You could see that the error variance is reasonably constant across the range of the data, by plotting the residuals of the model:
plot(t, resid(add_nls))
abline(h = 0, lty = 2)
For the multiplicative error case (our y_mult simulated values), we should use lm() on log-transformed data, because
the error is constant on that scale instead.
mult_lm <- lm(log(y_mult) ~ t)
coef(mult_lm)
# (Intercept) t
# 2.39448488 0.09837215
To interpret this output, remember again that our linearised model is log(y) = log(a) + r*t, which is equivalent to a linear model of the form Y = β0 + β1 * X, where β0 is our intercept and β1 our slope.
Therefore, in this output (Intercept) is equivalent to log(a) of our model and t is the coefficient for the time variable, so equivalent to our r.
To meaningfully interpret the (Intercept) we can take its exponential (exp(2.39448488)), giving us ~10.96, which is quite close to our simulated value.
It's worth noting what would happen if we'd fit data where the error is multiplicative
using the nls function instead:
mult_nls <- nls(y_mult ~ a*exp(r*t), start = list(a = 0.5, r = 0.2))
coef(mult_nls)
# a r
# 281.06913343 0.06955642
Now we over-estimate a and under-estimate r
(Mario Reutter
highlighted this in his comment).

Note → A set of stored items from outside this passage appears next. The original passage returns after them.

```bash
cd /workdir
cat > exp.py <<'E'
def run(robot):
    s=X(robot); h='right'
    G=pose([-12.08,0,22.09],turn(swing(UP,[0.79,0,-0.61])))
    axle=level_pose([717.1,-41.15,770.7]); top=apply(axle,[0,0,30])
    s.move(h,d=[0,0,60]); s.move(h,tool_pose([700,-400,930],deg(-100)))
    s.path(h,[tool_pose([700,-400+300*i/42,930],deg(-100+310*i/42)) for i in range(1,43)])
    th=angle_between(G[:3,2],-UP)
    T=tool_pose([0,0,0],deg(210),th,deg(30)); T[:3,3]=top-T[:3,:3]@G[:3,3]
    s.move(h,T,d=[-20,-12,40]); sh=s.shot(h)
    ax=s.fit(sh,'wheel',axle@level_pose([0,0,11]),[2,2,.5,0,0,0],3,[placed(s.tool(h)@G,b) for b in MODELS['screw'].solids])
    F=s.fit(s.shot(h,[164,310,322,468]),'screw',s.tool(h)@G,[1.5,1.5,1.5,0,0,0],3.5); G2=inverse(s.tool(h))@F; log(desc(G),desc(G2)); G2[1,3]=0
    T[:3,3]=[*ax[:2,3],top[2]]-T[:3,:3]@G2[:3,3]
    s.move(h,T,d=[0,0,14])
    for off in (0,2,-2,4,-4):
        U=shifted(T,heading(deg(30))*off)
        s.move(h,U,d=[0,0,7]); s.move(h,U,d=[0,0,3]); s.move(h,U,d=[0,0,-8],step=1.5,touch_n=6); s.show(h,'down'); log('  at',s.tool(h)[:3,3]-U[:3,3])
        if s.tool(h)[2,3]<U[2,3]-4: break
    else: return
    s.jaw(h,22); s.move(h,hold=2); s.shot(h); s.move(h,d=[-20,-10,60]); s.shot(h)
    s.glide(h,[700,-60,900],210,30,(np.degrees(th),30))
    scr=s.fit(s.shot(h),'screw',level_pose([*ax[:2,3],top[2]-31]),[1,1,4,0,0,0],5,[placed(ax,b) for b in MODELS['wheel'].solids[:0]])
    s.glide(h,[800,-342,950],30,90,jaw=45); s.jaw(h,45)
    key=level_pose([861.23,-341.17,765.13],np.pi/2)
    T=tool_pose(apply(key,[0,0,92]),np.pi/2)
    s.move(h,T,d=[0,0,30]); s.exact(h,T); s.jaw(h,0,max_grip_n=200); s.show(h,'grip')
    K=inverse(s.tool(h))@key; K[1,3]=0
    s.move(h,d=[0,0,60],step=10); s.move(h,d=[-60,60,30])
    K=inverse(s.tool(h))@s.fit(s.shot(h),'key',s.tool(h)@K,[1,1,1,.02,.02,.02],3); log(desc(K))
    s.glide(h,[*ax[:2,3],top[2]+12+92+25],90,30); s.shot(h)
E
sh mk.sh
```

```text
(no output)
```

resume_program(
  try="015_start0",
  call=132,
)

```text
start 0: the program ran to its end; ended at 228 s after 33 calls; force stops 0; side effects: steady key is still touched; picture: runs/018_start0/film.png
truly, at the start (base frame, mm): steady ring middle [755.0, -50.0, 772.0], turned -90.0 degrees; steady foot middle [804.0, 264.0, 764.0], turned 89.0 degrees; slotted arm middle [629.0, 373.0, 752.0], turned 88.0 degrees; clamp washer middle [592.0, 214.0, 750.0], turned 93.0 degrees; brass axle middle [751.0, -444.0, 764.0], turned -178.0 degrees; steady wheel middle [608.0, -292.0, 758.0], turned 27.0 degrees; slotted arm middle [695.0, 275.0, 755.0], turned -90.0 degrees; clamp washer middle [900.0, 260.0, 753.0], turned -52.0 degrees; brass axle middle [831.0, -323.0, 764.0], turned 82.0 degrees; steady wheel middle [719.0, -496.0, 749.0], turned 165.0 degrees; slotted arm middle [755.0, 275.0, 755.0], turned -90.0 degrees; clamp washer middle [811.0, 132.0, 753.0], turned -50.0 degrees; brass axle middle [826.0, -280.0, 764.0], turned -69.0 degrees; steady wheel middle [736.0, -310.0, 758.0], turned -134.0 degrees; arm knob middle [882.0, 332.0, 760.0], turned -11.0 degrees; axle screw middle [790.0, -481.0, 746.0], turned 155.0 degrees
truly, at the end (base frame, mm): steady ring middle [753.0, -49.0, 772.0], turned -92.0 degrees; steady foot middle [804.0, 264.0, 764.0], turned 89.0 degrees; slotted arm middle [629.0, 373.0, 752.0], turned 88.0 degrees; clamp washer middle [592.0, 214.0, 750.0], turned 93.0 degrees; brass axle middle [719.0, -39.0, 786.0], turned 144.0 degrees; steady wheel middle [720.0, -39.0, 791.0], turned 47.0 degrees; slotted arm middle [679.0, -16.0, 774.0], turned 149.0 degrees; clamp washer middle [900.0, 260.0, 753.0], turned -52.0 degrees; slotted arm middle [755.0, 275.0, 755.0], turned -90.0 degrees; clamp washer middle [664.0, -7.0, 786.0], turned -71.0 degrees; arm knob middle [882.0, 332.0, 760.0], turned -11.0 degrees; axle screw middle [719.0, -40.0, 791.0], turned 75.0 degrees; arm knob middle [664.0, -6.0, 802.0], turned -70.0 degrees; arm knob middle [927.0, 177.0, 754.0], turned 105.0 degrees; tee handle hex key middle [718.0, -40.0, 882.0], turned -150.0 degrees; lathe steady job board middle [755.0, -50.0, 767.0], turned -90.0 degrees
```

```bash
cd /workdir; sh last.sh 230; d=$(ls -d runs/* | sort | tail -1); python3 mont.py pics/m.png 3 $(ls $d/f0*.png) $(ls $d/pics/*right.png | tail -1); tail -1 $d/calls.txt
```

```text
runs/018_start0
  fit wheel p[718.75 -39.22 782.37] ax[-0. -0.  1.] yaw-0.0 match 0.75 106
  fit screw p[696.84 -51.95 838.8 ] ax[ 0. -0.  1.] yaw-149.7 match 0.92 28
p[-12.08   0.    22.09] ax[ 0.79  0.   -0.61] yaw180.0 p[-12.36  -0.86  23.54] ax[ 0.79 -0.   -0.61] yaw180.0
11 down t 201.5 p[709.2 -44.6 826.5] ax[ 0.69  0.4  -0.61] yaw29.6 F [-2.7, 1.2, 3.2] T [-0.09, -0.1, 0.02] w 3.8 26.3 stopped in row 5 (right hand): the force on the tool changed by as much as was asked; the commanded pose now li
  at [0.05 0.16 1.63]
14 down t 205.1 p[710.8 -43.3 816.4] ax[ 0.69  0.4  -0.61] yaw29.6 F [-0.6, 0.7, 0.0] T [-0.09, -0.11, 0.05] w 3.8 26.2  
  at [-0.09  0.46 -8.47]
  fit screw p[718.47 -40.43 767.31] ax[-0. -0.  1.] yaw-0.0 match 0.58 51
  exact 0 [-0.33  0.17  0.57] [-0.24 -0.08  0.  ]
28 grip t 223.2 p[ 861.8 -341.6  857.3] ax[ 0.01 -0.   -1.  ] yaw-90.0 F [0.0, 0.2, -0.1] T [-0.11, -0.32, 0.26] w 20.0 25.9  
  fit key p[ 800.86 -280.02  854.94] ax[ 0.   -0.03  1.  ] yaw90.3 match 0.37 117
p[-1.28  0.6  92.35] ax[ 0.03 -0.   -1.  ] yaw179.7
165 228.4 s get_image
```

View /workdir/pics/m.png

We can visualise the consequence of using the wrong approach to fit our model:
# get the model's coefficients
lm_coef <- coef(mult_lm)
nls_coef <- coef(mult_nls)
# make the plot
plot(t, y_mult)
lines(t, a*exp(r*t), col = "brown", lwd = 5)
lines(t, exp(lm_coef[1])*exp(lm_coef[2]*t), col = "dodgerblue", lwd = 2)

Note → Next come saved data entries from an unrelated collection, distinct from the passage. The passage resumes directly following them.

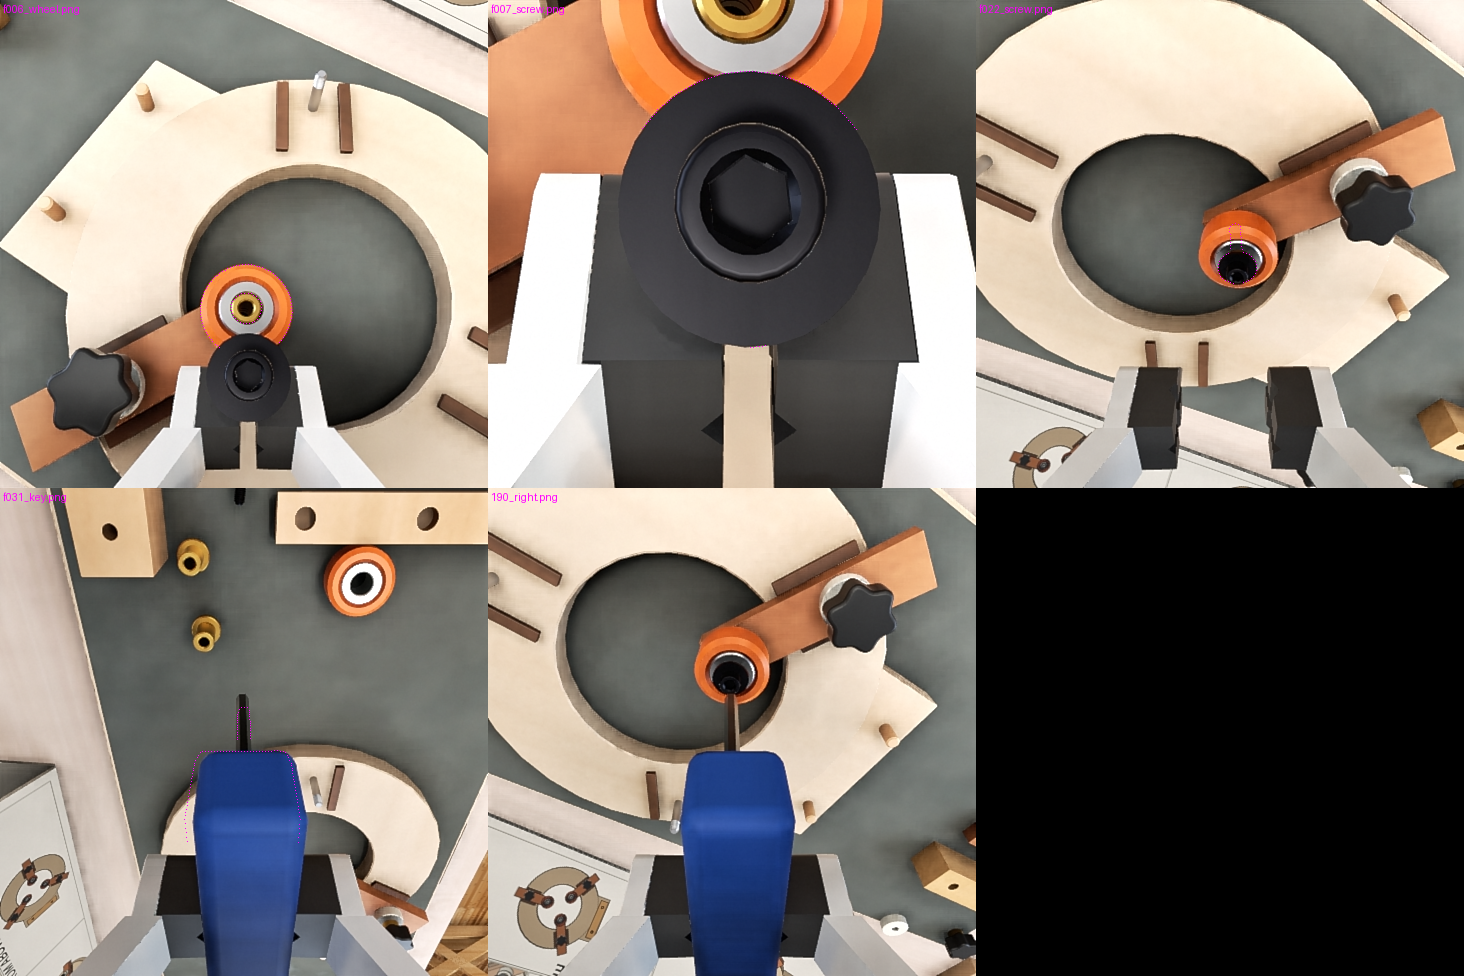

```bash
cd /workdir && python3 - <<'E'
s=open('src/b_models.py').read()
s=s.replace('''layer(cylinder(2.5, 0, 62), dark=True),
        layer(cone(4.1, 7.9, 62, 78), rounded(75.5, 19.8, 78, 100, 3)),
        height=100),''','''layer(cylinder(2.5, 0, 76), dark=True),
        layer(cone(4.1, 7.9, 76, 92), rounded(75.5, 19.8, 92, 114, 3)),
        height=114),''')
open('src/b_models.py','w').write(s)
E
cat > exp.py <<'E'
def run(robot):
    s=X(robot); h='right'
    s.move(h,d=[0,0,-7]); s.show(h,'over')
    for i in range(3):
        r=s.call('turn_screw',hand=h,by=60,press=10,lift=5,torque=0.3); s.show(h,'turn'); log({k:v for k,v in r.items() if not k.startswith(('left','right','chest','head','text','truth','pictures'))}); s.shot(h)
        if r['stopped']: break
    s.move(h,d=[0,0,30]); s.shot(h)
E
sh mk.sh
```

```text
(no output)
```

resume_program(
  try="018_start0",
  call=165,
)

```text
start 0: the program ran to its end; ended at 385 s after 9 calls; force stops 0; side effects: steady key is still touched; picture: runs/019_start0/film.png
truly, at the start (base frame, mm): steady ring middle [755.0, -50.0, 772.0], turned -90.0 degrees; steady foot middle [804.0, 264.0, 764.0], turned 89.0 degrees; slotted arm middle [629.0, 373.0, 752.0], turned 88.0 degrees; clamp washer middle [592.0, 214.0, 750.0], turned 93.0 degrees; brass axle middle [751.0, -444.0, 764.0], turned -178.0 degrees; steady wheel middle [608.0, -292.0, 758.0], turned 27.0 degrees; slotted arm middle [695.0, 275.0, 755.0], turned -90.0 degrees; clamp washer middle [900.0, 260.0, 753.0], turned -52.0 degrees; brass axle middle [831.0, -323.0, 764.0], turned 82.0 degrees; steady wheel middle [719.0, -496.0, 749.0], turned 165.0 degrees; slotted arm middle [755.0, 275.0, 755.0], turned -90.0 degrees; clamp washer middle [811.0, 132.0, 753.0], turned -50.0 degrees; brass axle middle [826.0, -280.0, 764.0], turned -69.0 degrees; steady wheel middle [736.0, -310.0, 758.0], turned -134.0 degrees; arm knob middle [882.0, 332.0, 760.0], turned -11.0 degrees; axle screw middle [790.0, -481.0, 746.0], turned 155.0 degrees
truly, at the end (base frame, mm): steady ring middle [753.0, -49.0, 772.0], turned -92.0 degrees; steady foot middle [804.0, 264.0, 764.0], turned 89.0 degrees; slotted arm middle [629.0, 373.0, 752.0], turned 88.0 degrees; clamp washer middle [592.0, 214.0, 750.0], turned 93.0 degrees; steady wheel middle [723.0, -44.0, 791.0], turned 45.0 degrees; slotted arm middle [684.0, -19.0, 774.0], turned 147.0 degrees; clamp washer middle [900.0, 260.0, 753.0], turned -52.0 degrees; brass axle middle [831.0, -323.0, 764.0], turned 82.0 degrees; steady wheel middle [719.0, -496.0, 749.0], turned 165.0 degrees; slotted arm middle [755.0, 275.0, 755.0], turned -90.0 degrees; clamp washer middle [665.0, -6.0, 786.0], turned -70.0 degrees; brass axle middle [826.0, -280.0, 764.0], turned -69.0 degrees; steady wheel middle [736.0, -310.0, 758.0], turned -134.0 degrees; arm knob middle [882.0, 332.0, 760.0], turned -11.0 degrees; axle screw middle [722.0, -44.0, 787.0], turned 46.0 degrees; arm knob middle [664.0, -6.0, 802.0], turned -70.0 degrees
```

lines(t, nls_coef[1]*exp(nls_coef[2]*t), col = "orange2", lwd = 2)
legend("topleft", col = c("brown", "dodgerblue", "orange2"),
legend = c("known model", "nls fit", "lm fit"), lwd = 3)
We can see how the lm() fit to log-transformed data was substantially better than the nls() fit on the original data.
You can again plot the residuals of this model, to see that the variance is not constant across the range of the data (we can also see this in the graphs above, where the spread of the data increases for higher values of t):
plot(t, resid(mult_nls))
abline(h = 0, lty = 2)
Unfortunately taking the logarithm and fitting a linear model is not optimal.
The reason is that the errors for large y-values weight much more than those
for small y-values when apply the exponential function to go back to the
original model.
Here is one example:
f <- function(x){exp(0.3*x+5)}
squaredError <- function(a,b,x,y) {sum((exp(a*x+b)-f(x))^2)}
x <- 0:12
y <- f(x) * ( 1 + sample(-300:300,length(x),replace=TRUE)/10000 )
x
y
#--------------------------------------------------------------------
M <- lm(log(y)~x)
a <- unlist(M[1])[2]
b <- unlist(M[1])[1]
print(c(a,b))
squaredError(a,b,x,y)
approxPartAbl_a <- (squaredError(a+1e-8,b,x,y) - squaredError(a,b,x,y))/1e-8
for ( i in 0:10 )
{
eps <- -i*sign(approxPartAbl_a)*1e-5
print(c(eps,squaredError(a+eps,b,x,y)))
}
Result:
> f <- function(x){exp(0.3*x+5)}
> squaredError <- function(a,b,x,y) {sum((exp(a*x+b)-f(x))^2)}
> x <- 0:12
> y <- f(x) * ( 1 + sample(-300:300,length(x),replace=TRUE)/10000 )
> x
[1] 0 1 2 3 4 5 6 7 8 9 10 11 12
> y
[1] 151.2182 203.4020 278.3769 366.8992 503.5895 682.4353 880.1597 1186.5158 1630.9129 2238.1607 3035.8076 4094.6925 5559.3036
> #--------------------------------------------------------------------
>
> M <- lm(log(y)~x)
> a <- unlist(M[1])[2]
> b <- unlist(M[1])[1]
> print(c(a,b))
coefficients.x coefficients.(Intercept)
0.2995808 5.0135529
> squaredError(a,b,x,y)
[1] 5409.752
> approxPartAbl_a <- (squaredError(a+1e-8,b,x,y) - squaredError(a,b,x,y))/1e-8
> for ( i in 0:10 )
+ {
+ eps <- -i*sign(approxPartAbl_a)*1e-5
+ print(c(eps,squaredError(a+eps,b,x,y)))
+ }
[1] 0.000 5409.752
[1] -0.00001 5282.91927
[1] -0.00002 5157.68422
[1] -0.00003 5034.04589
[1] -0.00004 4912.00375
[1] -0.00005 4791.55728
[1] -0.00006 4672.70592
[1] -0.00007 4555.44917
[1] -0.00008 4439.78647
[1] -0.00009 4325.71730
[1] -0.0001 4213.2411
>
Perhaps one can try some numeric method, i.e. gradient search, to find the
minimum of the squared error function.
If it really is exponential, you can try taking the logarithm of your variable and fitting a linear model to that.